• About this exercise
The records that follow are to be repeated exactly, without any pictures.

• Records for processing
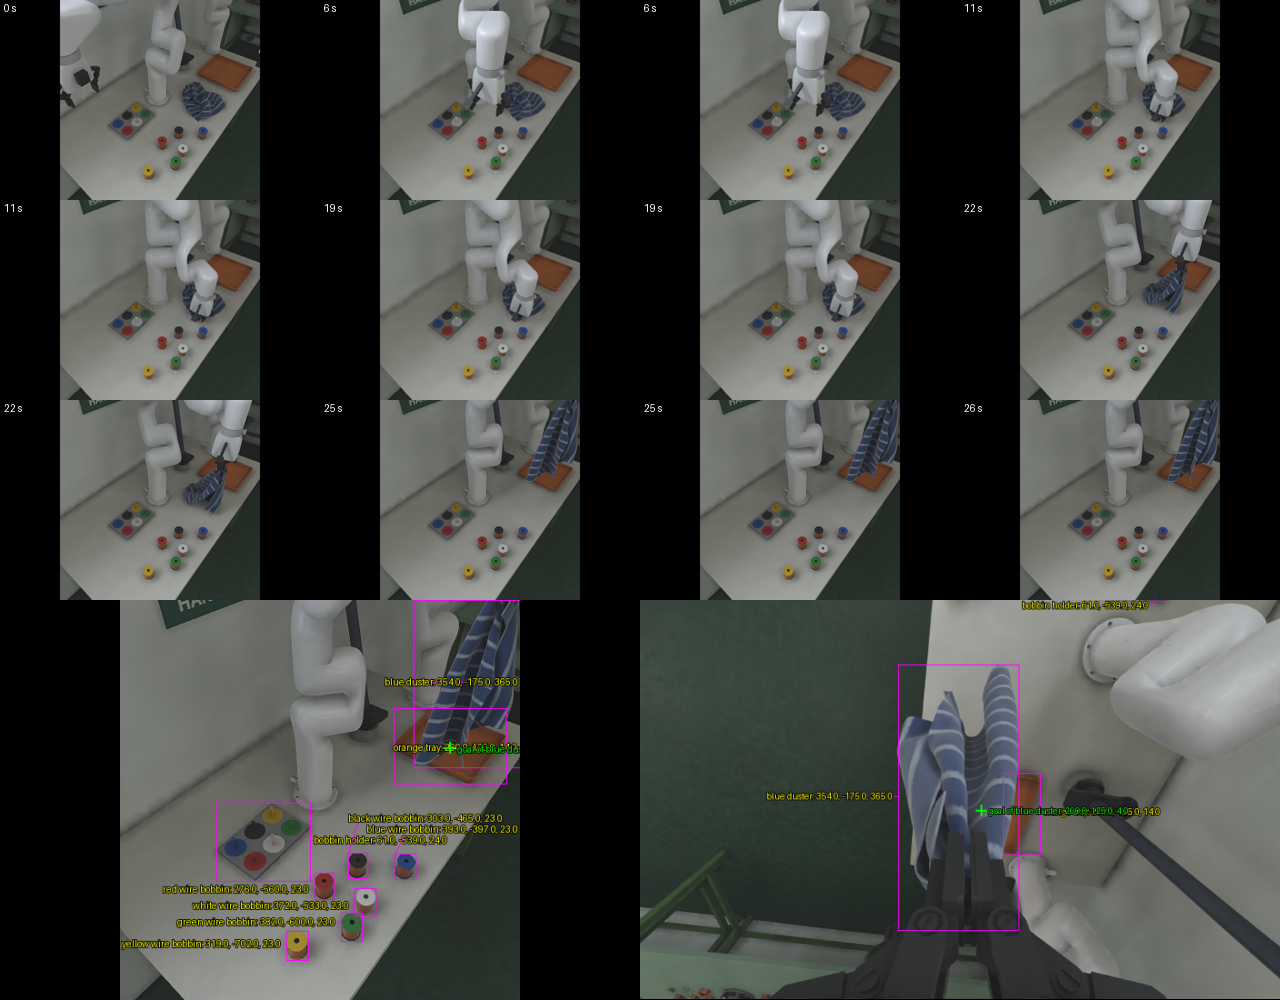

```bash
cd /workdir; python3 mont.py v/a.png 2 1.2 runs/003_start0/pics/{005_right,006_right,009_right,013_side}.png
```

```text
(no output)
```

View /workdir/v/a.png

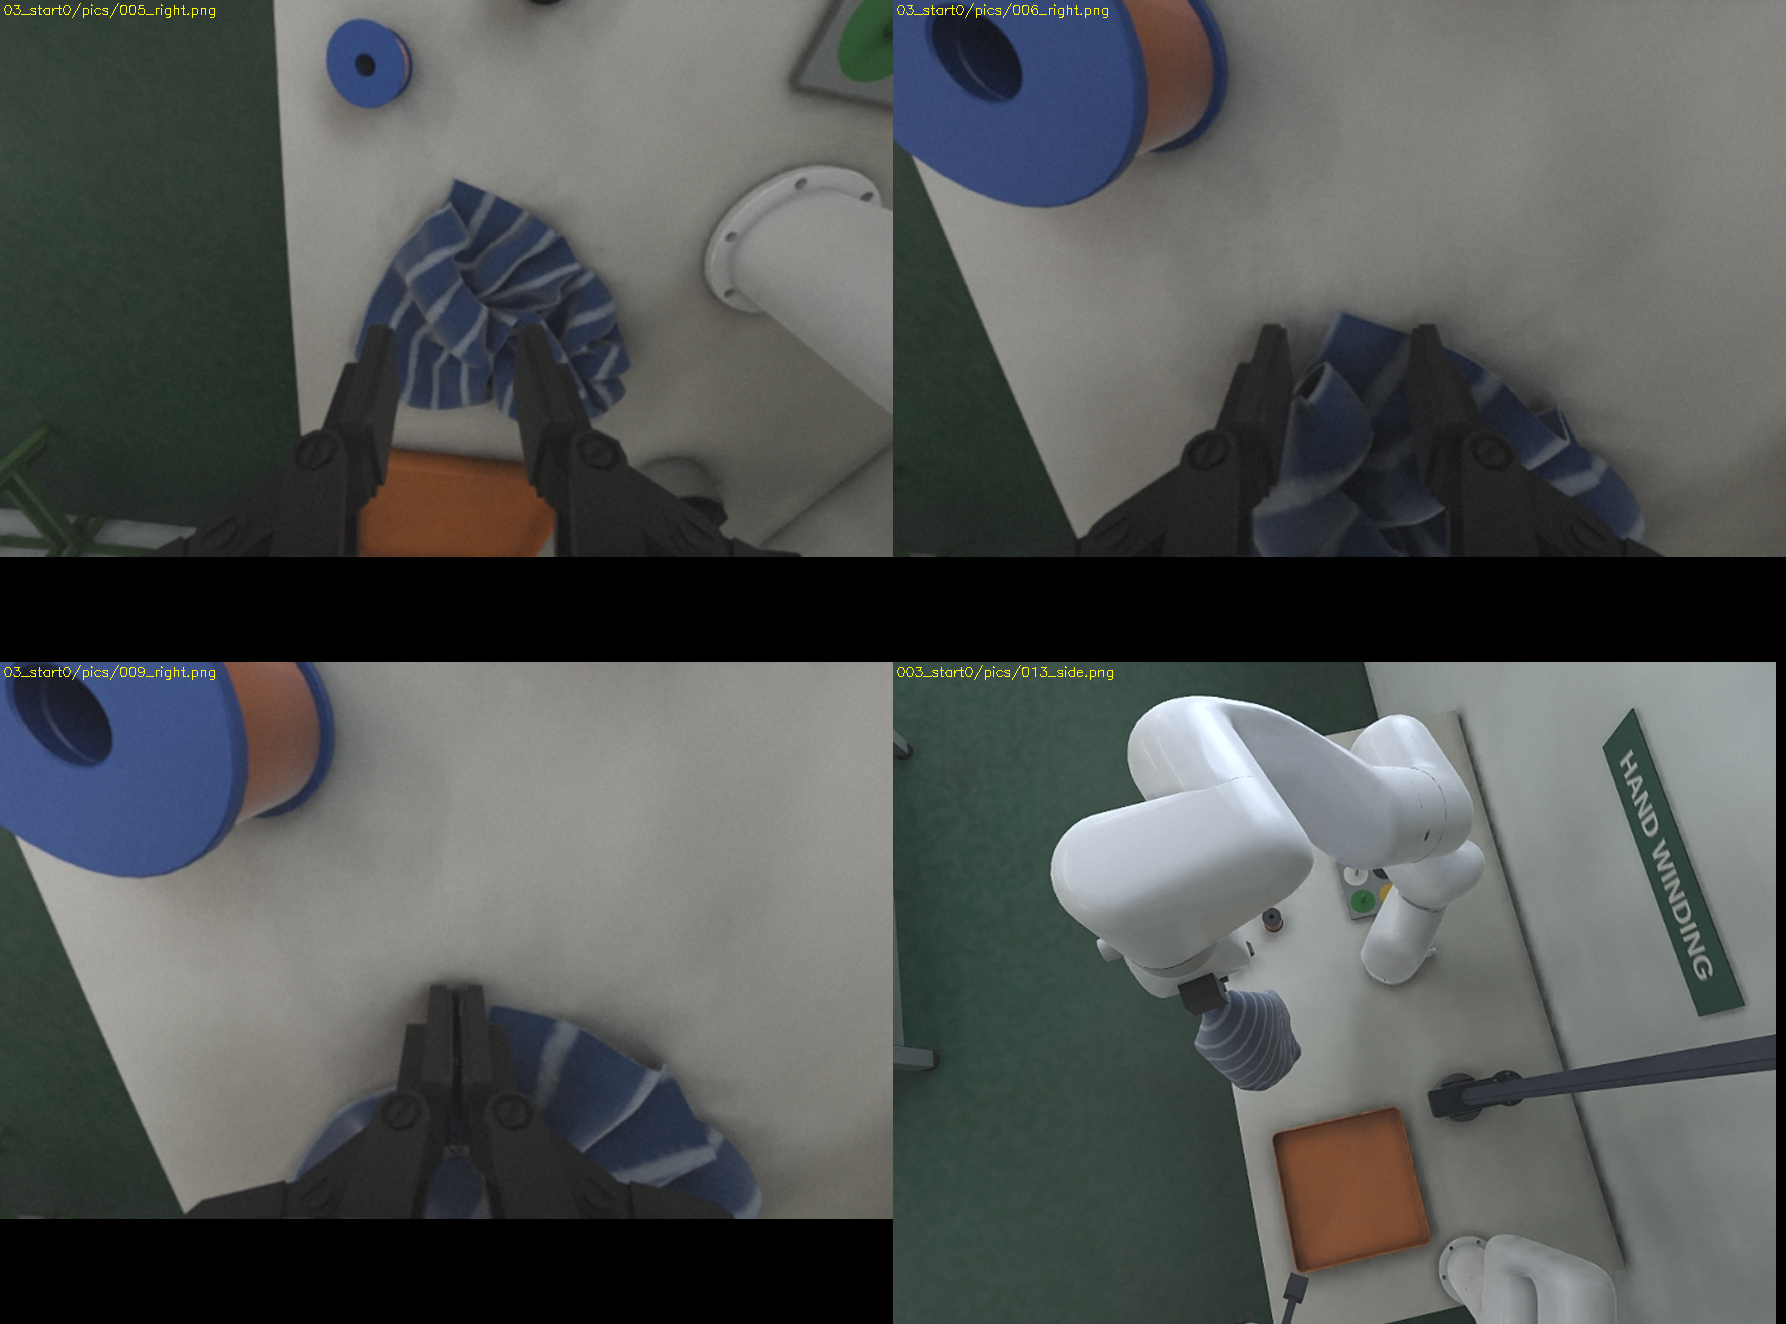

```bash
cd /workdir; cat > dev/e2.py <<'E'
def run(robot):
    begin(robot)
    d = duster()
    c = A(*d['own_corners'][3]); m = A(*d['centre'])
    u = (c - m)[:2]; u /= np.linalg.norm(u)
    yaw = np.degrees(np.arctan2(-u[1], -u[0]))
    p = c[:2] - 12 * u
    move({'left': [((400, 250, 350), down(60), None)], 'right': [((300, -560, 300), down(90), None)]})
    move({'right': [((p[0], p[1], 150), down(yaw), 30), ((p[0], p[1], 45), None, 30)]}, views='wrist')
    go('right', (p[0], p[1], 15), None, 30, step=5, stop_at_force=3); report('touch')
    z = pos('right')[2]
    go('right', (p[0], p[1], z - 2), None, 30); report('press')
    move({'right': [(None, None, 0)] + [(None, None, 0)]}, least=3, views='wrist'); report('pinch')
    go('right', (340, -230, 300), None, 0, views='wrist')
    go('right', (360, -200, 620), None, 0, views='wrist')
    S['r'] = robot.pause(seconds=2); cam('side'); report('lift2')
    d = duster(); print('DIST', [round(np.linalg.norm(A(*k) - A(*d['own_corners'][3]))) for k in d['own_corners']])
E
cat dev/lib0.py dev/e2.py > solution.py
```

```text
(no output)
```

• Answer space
```bash
cd /workdir; python3 mont.py v/a.png 2 1.2 runs/003_start0/pics/{005_right,006_right,009_right,013_side}.png
```

```text
(no output)
```

View /workdir/v/a.png


```bash
cd /workdir; cat > dev/e2.py <<'E'
def run(robot):
    begin(robot)
    d = duster()
    c = A(*d['own_corners'][3]); m = A(*d['centre'])
    u = (c - m)[:2]; u /= np.linalg.norm(u)
    yaw = np.degrees(np.arctan2(-u[1], -u[0]))
    p = c[:2] - 12 * u
    move({'left': [((400, 250, 350), down(60), None)], 'right': [((300, -560, 300), down(90), None)]})
    move({'right': [((p[0], p[1], 150), down(yaw), 30), ((p[0], p[1], 45), None, 30)]}, views='wrist')
    go('right', (p[0], p[1], 15), None, 30, step=5, stop_at_force=3); report('touch')
    z = pos('right')[2]
    go('right', (p[0], p[1], z - 2), None, 30); report('press')
    move({'right': [(None, None, 0)] + [(None, None, 0)]}, least=3, views='wrist'); report('pinch')
    go('right', (340, -230, 300), None, 0, views='wrist')
    go('right', (360, -200, 620), None, 0, views='wrist')
    S['r'] = robot.pause(seconds=2); cam('side'); report('lift2')
    d = duster(); print('DIST', [round(np.linalg.norm(A(*k) - A(*d['own_corners'][3]))) for k in d['own_corners']])
E
cat dev/lib0.py dev/e2.py > solution.py
```

```text
(no output)
```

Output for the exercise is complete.